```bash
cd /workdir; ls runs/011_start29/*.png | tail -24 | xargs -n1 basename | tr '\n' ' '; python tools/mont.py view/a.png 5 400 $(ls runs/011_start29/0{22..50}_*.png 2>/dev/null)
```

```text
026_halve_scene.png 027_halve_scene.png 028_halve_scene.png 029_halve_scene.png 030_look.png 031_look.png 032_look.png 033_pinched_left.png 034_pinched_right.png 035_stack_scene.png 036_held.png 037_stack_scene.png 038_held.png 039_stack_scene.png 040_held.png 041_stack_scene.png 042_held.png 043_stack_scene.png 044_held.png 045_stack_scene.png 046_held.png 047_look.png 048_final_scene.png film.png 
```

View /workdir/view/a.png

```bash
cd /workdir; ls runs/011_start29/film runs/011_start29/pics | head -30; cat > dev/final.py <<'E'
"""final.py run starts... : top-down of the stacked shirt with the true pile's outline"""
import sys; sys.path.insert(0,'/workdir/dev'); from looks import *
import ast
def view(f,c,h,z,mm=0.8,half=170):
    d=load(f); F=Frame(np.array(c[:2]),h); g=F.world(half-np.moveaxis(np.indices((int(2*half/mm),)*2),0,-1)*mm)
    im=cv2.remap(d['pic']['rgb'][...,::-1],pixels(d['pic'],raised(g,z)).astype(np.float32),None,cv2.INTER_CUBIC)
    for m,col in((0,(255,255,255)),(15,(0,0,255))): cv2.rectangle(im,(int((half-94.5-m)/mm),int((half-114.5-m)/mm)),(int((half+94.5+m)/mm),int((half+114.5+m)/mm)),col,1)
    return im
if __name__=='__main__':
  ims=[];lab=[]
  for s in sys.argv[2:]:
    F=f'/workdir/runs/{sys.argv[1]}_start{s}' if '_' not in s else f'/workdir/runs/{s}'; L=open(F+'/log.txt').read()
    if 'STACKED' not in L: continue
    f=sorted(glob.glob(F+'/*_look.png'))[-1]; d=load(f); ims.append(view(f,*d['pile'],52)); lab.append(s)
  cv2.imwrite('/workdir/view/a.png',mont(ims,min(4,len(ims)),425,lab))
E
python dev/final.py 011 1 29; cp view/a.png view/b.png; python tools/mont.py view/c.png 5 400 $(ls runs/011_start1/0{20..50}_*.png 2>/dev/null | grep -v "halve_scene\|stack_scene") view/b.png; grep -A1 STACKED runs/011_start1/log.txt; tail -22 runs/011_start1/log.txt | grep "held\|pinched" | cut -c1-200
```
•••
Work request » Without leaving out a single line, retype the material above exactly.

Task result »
```bash
cd /workdir; ls runs/011_start29/*.png | tail -24 | xargs -n1 basename | tr '\n' ' '; python tools/mont.py view/a.png 5 400 $(ls runs/011_start29/0{22..50}_*.png 2>/dev/null)
```

```text
026_halve_scene.png 027_halve_scene.png 028_halve_scene.png 029_halve_scene.png 030_look.png 031_look.png 032_look.png 033_pinched_left.png 034_pinched_right.png 035_stack_scene.png 036_held.png 037_stack_scene.png 038_held.png 039_stack_scene.png 040_held.png 041_stack_scene.png 042_held.png 043_stack_scene.png 044_held.png 045_stack_scene.png 046_held.png 047_look.png 048_final_scene.png film.png 
```

View /workdir/view/a.png

```bash
cd /workdir; ls runs/011_start29/film runs/011_start29/pics | head -30; cat > dev/final.py <<'E'
"""final.py run starts... : top-down of the stacked shirt with the true pile's outline"""
import sys; sys.path.insert(0,'/workdir/dev'); from looks import *
import ast
def view(f,c,h,z,mm=0.8,half=170):
    d=load(f); F=Frame(np.array(c[:2]),h); g=F.world(half-np.moveaxis(np.indices((int(2*half/mm),)*2),0,-1)*mm)
    im=cv2.remap(d['pic']['rgb'][...,::-1],pixels(d['pic'],raised(g,z)).astype(np.float32),None,cv2.INTER_CUBIC)
    for m,col in((0,(255,255,255)),(15,(0,0,255))): cv2.rectangle(im,(int((half-94.5-m)/mm),int((half-114.5-m)/mm)),(int((half+94.5+m)/mm),int((half+114.5+m)/mm)),col,1)
    return im
if __name__=='__main__':
  ims=[];lab=[]
  for s in sys.argv[2:]:
    F=f'/workdir/runs/{sys.argv[1]}_start{s}' if '_' not in s else f'/workdir/runs/{s}'; L=open(F+'/log.txt').read()
    if 'STACKED' not in L: continue
    f=sorted(glob.glob(F+'/*_look.png'))[-1]; d=load(f); ims.append(view(f,*d['pile'],52)); lab.append(s)
  cv2.imwrite('/workdir/view/a.png',mont(ims,min(4,len(ims)),425,lab))
E
python dev/final.py 011 1 29; cp view/a.png view/b.png; python tools/mont.py view/c.png 5 400 $(ls runs/011_start1/0{20..50}_*.png 2>/dev/null | grep -v "halve_scene\|stack_scene") view/b.png; grep -A1 STACKED runs/011_start1/log.txt; tail -22 runs/011_start1/log.txt | grep "held\|pinched" | cut -c1-200
```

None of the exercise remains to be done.